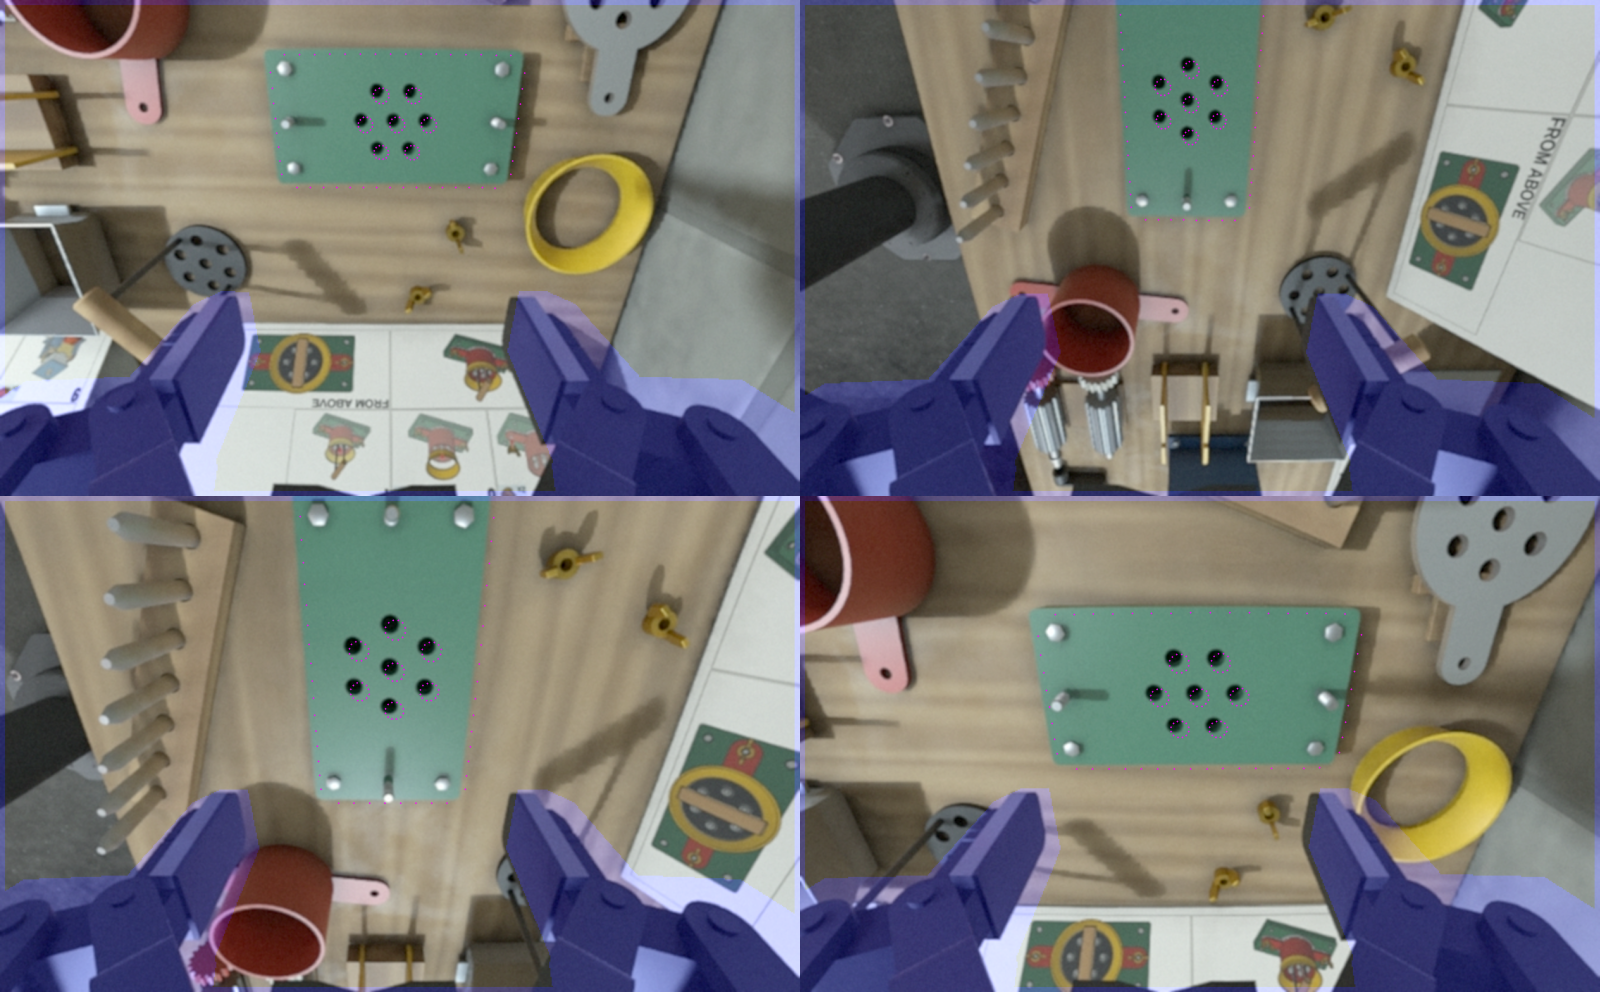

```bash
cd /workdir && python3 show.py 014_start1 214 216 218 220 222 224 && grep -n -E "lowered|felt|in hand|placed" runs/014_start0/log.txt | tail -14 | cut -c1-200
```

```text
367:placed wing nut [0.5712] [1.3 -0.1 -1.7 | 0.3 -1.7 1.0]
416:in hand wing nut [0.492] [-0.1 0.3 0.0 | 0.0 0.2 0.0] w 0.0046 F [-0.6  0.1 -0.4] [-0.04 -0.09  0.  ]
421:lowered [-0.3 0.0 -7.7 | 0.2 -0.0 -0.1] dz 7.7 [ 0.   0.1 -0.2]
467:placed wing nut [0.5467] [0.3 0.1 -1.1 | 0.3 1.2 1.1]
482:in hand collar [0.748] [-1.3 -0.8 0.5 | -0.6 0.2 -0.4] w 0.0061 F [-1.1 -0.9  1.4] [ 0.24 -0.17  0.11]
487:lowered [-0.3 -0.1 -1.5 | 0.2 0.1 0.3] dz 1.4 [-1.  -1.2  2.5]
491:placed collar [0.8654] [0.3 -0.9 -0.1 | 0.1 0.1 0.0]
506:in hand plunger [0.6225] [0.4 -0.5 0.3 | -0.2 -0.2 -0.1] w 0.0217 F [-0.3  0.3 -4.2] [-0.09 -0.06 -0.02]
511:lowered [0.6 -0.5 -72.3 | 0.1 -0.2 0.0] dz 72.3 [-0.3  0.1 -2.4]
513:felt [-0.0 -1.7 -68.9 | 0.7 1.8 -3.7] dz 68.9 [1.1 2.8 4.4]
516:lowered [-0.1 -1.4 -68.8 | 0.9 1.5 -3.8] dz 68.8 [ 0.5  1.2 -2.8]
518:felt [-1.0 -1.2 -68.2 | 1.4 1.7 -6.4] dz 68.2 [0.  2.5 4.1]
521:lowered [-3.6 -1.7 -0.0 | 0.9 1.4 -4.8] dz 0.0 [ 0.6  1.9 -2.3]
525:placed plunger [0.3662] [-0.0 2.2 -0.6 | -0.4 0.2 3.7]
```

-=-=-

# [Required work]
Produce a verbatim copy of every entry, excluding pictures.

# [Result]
```bash
cd /workdir && python3 show.py 014_start1 214 216 218 220 222 224 && grep -n -E "lowered|felt|in hand|placed" runs/014_start0/log.txt | tail -14 | cut -c1-200
```

```text
367:placed wing nut [0.5712] [1.3 -0.1 -1.7 | 0.3 -1.7 1.0]
416:in hand wing nut [0.492] [-0.1 0.3 0.0 | 0.0 0.2 0.0] w 0.0046 F [-0.6  0.1 -0.4] [-0.04 -0.09  0.  ]
421:lowered [-0.3 0.0 -7.7 | 0.2 -0.0 -0.1] dz 7.7 [ 0.   0.1 -0.2]
467:placed wing nut [0.5467] [0.3 0.1 -1.1 | 0.3 1.2 1.1]
482:in hand collar [0.748] [-1.3 -0.8 0.5 | -0.6 0.2 -0.4] w 0.0061 F [-1.1 -0.9  1.4] [ 0.24 -0.17  0.11]
487:lowered [-0.3 -0.1 -1.5 | 0.2 0.1 0.3] dz 1.4 [-1.  -1.2  2.5]
491:placed collar [0.8654] [0.3 -0.9 -0.1 | 0.1 0.1 0.0]
506:in hand plunger [0.6225] [0.4 -0.5 0.3 | -0.2 -0.2 -0.1] w 0.0217 F [-0.3  0.3 -4.2] [-0.09 -0.06 -0.02]
511:lowered [0.6 -0.5 -72.3 | 0.1 -0.2 0.0] dz 72.3 [-0.3  0.1 -2.4]
513:felt [-0.0 -1.7 -68.9 | 0.7 1.8 -3.7] dz 68.9 [1.1 2.8 4.4]
516:lowered [-0.1 -1.4 -68.8 | 0.9 1.5 -3.8] dz 68.8 [ 0.5  1.2 -2.8]
518:felt [-1.0 -1.2 -68.2 | 1.4 1.7 -6.4] dz 68.2 [0.  2.5 4.1]
521:lowered [-3.6 -1.7 -0.0 | 0.9 1.4 -4.8] dz 0.0 [ 0.6  1.9 -2.3]
525:placed plunger [0.3662] [-0.0 2.2 -0.6 | -0.4 0.2 3.7]
```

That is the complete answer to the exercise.